(1.) M/s. Kakkar Complex Steels (P) Ltd. are challenging the penalty imposed on them and redemption fine demanded from them.
(2.) Shri Gautam Kakkar, Director of the Appellant company, mentioned that the Appellants manufacture iron and steel ingots; that the Central Excise Officers on 21.2.2000 visited their factory and found 14.850 MT steel ingots have not been registered in the RG -1 register. The Additional Commissioner had confiscated the said ingots with an option to redeem the same on payment of redemption fine of Rs.10,000/ - and had imposed penalty of Rs.5000/ - which has been confirmed by the Commissioner (Appeals) under the impugned Order. He, further, submitted that Shri Kulwant Sharma, Accounts Manager, whose statement was recorded by the Central Excise Officers on the spot had explained that the difference of 14.850 MT between RG -1 stock and physical stock was on account of non -entering of the production of 19th and 20th February, 2000; that the production of these two days could not be entered on account of Administrative Office being closed, these being Saturday and Sunday; that as the officers had visited their factory premises in the morning hours on 21.2.2000 the production cannot be entered in RG -I register. He relied upon the decision of the Tribunal in the case of Sumit Industries Ltd. v.
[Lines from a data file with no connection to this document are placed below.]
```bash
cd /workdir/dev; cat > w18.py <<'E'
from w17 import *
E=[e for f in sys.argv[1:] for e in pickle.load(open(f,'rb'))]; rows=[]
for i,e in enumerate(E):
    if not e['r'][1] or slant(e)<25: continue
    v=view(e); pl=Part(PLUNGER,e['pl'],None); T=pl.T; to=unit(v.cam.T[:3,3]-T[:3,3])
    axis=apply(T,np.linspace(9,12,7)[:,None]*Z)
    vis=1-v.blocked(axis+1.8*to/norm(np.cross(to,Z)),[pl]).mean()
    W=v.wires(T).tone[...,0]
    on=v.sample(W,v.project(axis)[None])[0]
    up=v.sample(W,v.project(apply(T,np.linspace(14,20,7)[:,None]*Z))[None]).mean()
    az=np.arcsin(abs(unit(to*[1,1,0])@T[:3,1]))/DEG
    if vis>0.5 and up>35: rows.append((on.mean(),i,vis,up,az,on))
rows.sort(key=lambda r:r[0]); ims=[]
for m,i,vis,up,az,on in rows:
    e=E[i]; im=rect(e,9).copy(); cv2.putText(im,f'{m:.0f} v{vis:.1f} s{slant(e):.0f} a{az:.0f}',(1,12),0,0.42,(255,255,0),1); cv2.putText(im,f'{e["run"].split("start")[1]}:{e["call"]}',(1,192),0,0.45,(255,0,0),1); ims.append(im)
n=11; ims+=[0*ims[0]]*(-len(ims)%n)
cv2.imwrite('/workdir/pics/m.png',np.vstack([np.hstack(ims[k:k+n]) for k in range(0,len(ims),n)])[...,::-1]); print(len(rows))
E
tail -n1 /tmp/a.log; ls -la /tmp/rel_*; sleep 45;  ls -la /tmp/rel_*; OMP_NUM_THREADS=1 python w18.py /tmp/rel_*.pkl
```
CCE, Surat - 2004 (164) ELT 335 (Tribunal) wherein it has been held that "Penalty should not be ordinarily imposed unless there is a deliberate defiance of law or contumacious or dishonest conduct or a conscious disregard to an obligation is established in the facts of a case."
(3.) Countering the arguments Shri V. Valte, Ld SDR, submitted that the orders passed by both the lower authorities are proper and legal as undisputedly the physical stock of ingots was more than the stock reflected in RG -I register and as such there was contravention of provisions of Central Excise Rules.